Muitos cânceres estão aumentando de frequência, em grande parte nos
grupos etários mais idosos da população. As causas do câncer são uma
mistura de componentes ambientais e alterações genéticas que ocorrem
em nossos tecidos. A predisposição hereditária exerce influência em
algumas famílias. Os incríveis avanços na biologia molecular e genética
esclareceram os elementos moleculares básicos do câncer, e nos deram
uma visão esquemática dos eventos celulares que levam à doença. Esta
compreensão será de suma importância no controle do câncer,
oferecendo fundamentação básica dos conhecimentos que devem levar a
terapias bem melhores, e possivelmente à prevenção.
JORDE, L. B. et al.
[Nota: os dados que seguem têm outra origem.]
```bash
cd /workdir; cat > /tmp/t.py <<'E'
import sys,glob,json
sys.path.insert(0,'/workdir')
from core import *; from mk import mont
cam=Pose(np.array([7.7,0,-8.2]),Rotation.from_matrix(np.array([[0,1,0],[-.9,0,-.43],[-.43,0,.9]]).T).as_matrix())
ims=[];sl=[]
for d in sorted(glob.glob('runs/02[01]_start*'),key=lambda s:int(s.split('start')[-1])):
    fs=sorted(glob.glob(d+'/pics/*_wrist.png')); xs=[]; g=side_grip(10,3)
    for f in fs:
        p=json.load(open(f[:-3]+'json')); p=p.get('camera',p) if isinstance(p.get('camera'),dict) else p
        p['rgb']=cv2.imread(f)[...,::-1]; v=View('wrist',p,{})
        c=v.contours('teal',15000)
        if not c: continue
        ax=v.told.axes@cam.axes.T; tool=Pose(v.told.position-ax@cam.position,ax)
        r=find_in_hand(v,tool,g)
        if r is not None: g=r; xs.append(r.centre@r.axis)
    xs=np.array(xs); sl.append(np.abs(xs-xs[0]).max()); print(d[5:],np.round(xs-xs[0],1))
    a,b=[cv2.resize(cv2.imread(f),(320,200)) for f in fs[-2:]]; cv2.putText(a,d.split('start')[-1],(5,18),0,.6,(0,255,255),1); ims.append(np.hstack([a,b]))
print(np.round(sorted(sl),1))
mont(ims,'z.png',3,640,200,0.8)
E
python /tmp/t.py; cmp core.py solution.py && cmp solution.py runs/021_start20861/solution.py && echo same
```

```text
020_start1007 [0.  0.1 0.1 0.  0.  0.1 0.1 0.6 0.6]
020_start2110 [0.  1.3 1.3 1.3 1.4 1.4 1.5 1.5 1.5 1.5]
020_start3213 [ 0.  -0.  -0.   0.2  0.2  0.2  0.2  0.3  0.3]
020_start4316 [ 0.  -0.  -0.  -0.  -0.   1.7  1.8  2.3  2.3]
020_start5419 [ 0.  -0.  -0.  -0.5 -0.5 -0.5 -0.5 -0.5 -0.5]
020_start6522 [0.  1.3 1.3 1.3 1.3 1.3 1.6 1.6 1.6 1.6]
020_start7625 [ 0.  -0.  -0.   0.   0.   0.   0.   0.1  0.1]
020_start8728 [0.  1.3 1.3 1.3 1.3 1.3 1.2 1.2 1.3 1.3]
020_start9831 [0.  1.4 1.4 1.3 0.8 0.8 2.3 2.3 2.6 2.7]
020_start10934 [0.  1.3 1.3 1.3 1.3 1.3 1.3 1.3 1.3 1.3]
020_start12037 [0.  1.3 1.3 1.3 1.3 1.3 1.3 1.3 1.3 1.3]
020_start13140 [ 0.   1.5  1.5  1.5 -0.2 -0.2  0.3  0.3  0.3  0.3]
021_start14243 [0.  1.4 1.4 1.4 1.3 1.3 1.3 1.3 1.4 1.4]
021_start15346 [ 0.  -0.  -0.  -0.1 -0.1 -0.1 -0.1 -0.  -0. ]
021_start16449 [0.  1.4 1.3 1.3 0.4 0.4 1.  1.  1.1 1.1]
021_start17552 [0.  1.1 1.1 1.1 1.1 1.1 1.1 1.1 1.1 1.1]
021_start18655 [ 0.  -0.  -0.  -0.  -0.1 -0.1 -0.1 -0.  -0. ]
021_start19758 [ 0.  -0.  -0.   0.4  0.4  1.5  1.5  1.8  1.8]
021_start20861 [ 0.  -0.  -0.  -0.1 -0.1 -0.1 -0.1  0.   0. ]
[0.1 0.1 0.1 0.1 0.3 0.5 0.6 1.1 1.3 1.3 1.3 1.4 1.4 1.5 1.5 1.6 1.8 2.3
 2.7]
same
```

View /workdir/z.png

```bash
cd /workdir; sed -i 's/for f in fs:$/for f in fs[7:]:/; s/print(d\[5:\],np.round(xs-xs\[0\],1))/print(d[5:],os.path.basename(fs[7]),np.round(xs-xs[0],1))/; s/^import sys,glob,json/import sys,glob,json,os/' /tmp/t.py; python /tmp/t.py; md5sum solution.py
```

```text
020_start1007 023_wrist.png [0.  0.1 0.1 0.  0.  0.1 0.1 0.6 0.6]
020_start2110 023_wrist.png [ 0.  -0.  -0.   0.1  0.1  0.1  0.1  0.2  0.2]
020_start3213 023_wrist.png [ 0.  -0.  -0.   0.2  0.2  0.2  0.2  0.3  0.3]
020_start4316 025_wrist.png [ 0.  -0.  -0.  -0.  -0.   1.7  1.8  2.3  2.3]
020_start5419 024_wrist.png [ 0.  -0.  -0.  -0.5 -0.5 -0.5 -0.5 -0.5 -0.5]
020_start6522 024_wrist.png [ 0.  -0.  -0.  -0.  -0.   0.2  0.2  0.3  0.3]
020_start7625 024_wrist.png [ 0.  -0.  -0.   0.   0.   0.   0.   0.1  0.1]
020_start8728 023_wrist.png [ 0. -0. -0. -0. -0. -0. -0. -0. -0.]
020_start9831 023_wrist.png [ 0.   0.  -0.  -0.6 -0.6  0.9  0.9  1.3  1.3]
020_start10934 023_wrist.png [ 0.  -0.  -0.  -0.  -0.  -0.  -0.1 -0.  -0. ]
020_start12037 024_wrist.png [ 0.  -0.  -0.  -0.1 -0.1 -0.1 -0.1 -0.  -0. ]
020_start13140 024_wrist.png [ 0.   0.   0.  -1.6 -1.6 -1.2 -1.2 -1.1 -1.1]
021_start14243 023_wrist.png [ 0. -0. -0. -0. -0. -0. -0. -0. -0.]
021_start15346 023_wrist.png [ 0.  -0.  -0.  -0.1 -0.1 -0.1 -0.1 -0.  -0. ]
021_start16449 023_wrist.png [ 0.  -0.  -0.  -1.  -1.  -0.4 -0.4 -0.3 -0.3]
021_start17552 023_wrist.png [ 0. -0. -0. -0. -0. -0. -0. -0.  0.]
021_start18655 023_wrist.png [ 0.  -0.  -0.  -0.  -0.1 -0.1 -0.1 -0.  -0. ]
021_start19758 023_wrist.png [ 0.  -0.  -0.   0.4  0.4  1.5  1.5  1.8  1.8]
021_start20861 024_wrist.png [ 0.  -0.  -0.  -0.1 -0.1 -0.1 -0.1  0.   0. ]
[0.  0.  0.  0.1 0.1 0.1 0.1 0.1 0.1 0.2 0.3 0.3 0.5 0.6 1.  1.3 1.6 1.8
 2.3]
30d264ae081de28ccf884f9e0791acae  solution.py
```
Genética Médica. 2. ed. Rio de Janeiro: Guanabara
Koogan, 2000.
A esse respeito é correto afirmar que:
2.
a. todos os tipos de câncer são hereditários, não havendo risco de

manifestações únicas e isoladas.

b. todos os tipos de câncer são exclusivamente de origem ambiental, não

havendo nenhuma predisposição genética em sua manifestação.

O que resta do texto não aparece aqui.